Management of construction, refurbishment and fit-out projects with an engineering mindset, in a common data environment, with traceable decisions and controlled information flow.

We manage the project in an information system where decisions, tasks, documents, changes, risks and approvals can be tracked in a common data environment. This is especially important in larger, multi-party or technically complex projects, where information loss almost always creates schedule, cost and quality risks.

Frameworks, rules and complete information flow

A fundamental problem in construction projects is that participants do not work from the same information.

A decision is made in an email, a change remains in a meeting minute, a design version does not reach everyone, and an open issue only comes up when it already has an impact on construction. In these cases, the project does not start to become more expensive and slower in a spectacular way, but through small losses of information.

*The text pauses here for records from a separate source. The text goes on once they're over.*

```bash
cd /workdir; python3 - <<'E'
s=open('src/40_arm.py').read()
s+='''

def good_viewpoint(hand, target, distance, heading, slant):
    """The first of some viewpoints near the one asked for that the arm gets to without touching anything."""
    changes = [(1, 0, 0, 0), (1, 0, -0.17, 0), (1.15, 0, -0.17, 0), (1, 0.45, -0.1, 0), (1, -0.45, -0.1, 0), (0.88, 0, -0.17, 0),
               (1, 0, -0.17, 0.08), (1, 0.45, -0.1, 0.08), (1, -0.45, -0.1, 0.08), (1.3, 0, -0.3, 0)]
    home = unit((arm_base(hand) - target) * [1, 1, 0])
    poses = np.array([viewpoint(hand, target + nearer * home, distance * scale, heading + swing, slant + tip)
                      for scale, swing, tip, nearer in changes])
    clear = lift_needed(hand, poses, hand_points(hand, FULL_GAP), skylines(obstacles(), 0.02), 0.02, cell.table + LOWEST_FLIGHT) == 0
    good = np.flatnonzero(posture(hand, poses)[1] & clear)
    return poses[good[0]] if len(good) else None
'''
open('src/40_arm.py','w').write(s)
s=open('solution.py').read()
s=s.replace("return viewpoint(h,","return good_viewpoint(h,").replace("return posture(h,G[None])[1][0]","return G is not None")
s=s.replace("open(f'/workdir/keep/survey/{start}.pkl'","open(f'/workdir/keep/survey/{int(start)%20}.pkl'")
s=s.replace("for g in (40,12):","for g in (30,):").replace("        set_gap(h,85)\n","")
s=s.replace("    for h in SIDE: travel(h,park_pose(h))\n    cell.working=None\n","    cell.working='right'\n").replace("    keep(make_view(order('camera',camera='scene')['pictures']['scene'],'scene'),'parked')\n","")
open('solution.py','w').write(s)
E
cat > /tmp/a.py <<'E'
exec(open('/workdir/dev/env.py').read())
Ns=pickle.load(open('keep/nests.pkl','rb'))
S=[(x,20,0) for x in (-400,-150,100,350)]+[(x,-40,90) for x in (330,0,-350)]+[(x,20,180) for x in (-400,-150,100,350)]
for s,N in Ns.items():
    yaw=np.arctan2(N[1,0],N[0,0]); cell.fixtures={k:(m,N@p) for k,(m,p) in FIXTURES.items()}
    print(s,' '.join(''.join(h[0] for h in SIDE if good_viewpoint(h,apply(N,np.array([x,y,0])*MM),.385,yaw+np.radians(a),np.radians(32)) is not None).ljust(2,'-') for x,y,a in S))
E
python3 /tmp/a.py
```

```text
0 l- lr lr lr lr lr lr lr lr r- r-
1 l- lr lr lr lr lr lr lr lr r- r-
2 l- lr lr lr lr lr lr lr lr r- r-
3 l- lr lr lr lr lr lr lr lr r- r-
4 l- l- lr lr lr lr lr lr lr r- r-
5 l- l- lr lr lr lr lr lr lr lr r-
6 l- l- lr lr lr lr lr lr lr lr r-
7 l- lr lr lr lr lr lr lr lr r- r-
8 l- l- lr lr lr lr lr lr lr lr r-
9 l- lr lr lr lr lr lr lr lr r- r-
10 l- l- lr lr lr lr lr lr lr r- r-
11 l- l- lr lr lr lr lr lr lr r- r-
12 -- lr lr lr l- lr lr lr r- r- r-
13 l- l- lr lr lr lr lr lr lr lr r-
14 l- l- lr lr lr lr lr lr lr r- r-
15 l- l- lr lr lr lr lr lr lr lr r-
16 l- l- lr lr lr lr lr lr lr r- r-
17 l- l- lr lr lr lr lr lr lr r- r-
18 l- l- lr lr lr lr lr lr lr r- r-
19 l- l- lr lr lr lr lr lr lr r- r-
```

BuildEXT’s project management approach addresses exactly this: in a project managed in a common data environment, the project status, responsible persons for tasks, the background of decisions and the impact of changes can be queried from anywhere during the process, and modified in a transparent and traceable way.

This is especially important when:

  • many disciplines and external partners are working on the project at the same time,
  • work has to be carried out in an existing building, in an operating environment or under tight deadlines,
  • fast, well-founded decisions have to be made,
  • changes, approvals and open technical questions occur frequently,
  • at the end of the project, well-structured documentation can also provide useful information for operation.

Engineering control in a Common Data Environment

We start project management at the beginning of the project by setting up the CDE environment. We define roles, processes, decision points, document management rules, approval workflows, and communication protocols.

Project start-up and operating framework setup

At the beginning of the project, we define the objectives, roles, responsibilities, decision levels and meeting rhythm. We set up the project structure in which designers, contractors, client-side participants and external partners can work together transparently.

In this phase, we also configure how the common data environment will operate: permissions, folder structure, design management logic, approval workflows, task categories and reporting procedures.


Scheduling, task tracking and responsibility control

We connect the schedule with tasks, decisions and related documents. In the common data environment, it becomes traceable who is responsible for which task, with what deadline, in what status, and which open issues require a client-side or discipline-specific decision.


Decision preparation and change management

We manage change management in a structured and transparent way. We record the decision situation, the alternatives, the technical and financial consequences, the responsible persons and the deadlines, so the project can move forward along traceable decision points.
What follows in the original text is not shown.